When my mother-in-law heard the story, she was shocked that such a thing would happen in the Israeli army. Weren’t they the feminist army that had included women since its inception? I wasn’t shocked, only because there is sexual harassment everywhere in the world. The test is what an organization does about it. I was heartened to know that Danna had so much support. Most importantly, I was happy to know that the army has a soldier as brave as Danna, with the courage to confront the system and do the right thing. She has set a tremendous precedent to help ensure the safety and security of our soldiers.

Danna has been moved to a new base. It’s closer to our house, which is fun. We can visit her when she is stuck there for Shabbat, and when we are passing through on our way to Jerusalem.

The work is not always exciting – letting people into Israel from Jordan. More paperwork. More bureaucracy. Half the time, she is stationed in a tiny box outside of Jericho, where she can sit for 12 hours at a time at a little window exchanging IDs for passes with Palestinian bus drivers. She demonstrated the ease of the task when she put our seven-year-old son to work for a few minutes. He got lots of smiles from the drivers.

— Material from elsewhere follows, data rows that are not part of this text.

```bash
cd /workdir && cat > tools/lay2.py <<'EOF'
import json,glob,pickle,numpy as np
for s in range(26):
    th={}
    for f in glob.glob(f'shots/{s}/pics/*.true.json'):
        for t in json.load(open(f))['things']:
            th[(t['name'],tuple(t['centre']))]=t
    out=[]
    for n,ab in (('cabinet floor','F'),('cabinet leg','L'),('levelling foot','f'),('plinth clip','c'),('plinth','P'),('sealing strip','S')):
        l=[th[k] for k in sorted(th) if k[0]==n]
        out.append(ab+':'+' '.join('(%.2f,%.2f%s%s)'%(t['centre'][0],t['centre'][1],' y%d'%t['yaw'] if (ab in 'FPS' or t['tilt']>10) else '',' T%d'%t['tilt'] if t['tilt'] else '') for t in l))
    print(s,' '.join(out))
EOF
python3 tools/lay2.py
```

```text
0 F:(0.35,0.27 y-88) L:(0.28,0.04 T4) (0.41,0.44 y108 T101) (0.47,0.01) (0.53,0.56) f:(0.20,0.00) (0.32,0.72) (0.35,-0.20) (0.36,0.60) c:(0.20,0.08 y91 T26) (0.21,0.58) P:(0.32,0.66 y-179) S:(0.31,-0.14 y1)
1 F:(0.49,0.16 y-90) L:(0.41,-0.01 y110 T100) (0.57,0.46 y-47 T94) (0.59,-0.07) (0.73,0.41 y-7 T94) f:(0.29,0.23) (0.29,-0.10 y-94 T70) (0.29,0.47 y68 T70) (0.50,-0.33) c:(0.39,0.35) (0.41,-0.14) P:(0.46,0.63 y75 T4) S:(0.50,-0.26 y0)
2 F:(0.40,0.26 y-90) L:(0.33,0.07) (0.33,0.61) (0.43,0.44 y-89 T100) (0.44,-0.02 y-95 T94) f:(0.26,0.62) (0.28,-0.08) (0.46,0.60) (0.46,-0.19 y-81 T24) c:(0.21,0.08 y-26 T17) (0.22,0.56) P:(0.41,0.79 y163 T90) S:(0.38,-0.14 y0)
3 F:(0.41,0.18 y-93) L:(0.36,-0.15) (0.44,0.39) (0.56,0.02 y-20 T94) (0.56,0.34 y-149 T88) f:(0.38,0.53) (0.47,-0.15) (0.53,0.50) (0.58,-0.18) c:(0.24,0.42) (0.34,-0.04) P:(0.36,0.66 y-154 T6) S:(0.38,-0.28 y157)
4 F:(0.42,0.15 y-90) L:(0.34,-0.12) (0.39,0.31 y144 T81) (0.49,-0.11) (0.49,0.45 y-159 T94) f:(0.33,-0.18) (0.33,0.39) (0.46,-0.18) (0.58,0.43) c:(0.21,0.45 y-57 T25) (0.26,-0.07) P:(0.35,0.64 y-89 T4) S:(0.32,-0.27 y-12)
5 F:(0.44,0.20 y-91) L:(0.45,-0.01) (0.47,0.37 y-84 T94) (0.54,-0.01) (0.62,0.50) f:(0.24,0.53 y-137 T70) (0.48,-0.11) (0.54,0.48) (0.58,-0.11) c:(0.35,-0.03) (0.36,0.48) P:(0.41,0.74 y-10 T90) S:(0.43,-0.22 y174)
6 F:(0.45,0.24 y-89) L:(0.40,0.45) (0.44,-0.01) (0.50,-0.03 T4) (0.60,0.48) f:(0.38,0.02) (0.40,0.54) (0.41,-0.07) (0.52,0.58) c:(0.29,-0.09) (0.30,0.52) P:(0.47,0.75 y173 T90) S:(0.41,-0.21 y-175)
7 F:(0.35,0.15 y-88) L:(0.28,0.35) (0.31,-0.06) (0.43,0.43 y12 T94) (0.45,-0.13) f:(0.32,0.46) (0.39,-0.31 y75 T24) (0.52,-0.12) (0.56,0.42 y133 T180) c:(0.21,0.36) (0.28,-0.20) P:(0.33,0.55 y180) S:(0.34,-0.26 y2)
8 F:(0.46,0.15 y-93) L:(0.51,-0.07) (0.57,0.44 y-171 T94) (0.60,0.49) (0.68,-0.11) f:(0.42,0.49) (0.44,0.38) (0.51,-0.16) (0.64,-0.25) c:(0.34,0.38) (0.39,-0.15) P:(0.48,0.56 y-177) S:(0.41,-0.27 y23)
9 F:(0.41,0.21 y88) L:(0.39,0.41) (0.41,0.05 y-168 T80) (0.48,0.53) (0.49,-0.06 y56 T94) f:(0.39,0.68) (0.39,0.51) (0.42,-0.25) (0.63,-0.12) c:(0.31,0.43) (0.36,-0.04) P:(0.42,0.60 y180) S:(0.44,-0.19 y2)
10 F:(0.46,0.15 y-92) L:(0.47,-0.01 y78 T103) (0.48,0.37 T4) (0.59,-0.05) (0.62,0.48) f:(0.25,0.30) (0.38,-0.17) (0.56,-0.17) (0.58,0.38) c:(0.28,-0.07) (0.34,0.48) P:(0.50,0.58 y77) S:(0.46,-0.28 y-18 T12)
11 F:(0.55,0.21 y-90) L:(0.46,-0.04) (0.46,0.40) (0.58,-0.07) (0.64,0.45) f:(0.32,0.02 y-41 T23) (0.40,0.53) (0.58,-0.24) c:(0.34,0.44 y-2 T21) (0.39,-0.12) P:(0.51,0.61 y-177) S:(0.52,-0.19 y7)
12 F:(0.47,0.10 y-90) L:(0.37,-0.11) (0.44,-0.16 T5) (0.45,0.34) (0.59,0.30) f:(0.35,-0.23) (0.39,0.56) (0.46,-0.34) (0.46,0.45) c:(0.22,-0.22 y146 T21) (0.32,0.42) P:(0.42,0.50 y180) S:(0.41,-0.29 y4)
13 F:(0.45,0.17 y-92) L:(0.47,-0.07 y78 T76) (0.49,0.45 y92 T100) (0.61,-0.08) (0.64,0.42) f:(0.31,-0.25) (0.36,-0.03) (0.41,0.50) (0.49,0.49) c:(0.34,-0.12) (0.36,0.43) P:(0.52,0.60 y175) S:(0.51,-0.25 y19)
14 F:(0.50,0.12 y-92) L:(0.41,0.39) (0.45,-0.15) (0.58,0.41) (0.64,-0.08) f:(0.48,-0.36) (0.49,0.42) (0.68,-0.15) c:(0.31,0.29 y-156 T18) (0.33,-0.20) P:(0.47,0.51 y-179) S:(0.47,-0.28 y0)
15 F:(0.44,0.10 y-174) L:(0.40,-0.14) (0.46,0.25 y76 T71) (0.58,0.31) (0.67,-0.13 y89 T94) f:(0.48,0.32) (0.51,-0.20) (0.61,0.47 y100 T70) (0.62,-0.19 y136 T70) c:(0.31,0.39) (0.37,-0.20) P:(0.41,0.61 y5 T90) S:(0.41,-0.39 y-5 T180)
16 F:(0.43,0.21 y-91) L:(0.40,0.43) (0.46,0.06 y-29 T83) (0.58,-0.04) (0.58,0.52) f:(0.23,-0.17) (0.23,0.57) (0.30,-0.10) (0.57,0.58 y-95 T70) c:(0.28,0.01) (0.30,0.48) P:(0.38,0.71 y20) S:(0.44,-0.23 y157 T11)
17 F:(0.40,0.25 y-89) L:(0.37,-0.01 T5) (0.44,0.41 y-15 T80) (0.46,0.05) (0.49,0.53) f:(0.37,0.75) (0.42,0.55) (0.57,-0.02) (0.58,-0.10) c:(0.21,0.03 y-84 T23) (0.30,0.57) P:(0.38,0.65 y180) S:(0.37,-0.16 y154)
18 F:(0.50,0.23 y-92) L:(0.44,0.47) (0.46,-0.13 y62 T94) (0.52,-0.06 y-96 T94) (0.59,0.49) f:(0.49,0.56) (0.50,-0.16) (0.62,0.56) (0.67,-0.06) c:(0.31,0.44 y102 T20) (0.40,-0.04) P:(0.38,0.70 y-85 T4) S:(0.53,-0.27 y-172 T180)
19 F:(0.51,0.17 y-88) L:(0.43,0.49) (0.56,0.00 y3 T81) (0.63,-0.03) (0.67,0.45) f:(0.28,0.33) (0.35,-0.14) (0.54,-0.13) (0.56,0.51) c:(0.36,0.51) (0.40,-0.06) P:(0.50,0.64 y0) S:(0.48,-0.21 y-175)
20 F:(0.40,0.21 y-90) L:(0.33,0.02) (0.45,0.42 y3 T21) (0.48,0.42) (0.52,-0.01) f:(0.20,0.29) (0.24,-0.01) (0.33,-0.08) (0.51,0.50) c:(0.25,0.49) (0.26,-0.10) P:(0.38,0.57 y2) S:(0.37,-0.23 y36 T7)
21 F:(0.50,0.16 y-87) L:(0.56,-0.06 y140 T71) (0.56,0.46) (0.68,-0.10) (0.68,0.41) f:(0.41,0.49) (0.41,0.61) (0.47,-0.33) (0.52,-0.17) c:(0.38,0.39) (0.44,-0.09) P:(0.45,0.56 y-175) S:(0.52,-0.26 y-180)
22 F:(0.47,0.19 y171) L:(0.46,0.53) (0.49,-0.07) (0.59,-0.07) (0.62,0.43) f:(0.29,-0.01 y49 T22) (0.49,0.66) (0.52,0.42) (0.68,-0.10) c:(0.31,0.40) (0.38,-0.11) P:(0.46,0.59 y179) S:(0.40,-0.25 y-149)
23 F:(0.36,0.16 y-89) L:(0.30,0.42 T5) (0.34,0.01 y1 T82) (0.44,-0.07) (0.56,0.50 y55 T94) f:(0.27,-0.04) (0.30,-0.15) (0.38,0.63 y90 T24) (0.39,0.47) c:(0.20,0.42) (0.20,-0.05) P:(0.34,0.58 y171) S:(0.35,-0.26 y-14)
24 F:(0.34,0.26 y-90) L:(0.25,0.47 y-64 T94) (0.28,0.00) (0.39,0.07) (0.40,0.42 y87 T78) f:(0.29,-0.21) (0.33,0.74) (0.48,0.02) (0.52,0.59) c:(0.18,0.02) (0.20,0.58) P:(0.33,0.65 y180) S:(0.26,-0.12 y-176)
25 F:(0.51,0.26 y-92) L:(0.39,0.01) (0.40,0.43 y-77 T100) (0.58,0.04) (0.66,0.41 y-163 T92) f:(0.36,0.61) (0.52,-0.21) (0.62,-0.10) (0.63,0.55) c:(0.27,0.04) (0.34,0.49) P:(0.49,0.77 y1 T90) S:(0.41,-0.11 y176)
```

I can see what she’s thinking when she’s there: How exactly am I helping the Jewish people? But we know the truth. She has already served the country immeasurably by making the army a safer place for soldiers. Will she also make steps towards humanizing relations between Jews and Palestinians?

The other day, she was getting ice cream on the trendy Emek Refaim in Jerusalem. She saw a young man who looked familiar, but she told her friend that she couldn’t place from where.

“Do I know you?” she asked.

“Yes!” he replied eagerly. “You let me across the Allenby Bridge last night. You said it would take 10 minutes, but it took two hours!”

“Oh gosh, I’m so sorry,” she said.

“Don’t be sorry,” smiled the young Arab from Norway. “You were the nicest person there.”

So, yes, I think our latest progeny has a lot to offer to the state of Israel and to humanity at large. I have learned so much from her in the year since she entered our family – about humility and bravery and kindness. We are even considering giving her an upgrade in her family pazam.

May we all bring a bit more humility, bravery and kindness with us into the new year. Chag samayach!

Emily Singer is a teacher, social worker and freelance writer. Singer and her husband, Ross, were rebbetzin and rabbi of Vancouver’s Shaarey Tefilah congregation until 2004. The Singers spent two years in Jerusalem and then moved to Baltimore, Md., where Ross was rabbi at Congregation Beth Tfiloh and Emily taught Judaic studies at Beth Tfiloh High School, until they moved to Israel in 2010. They have four children.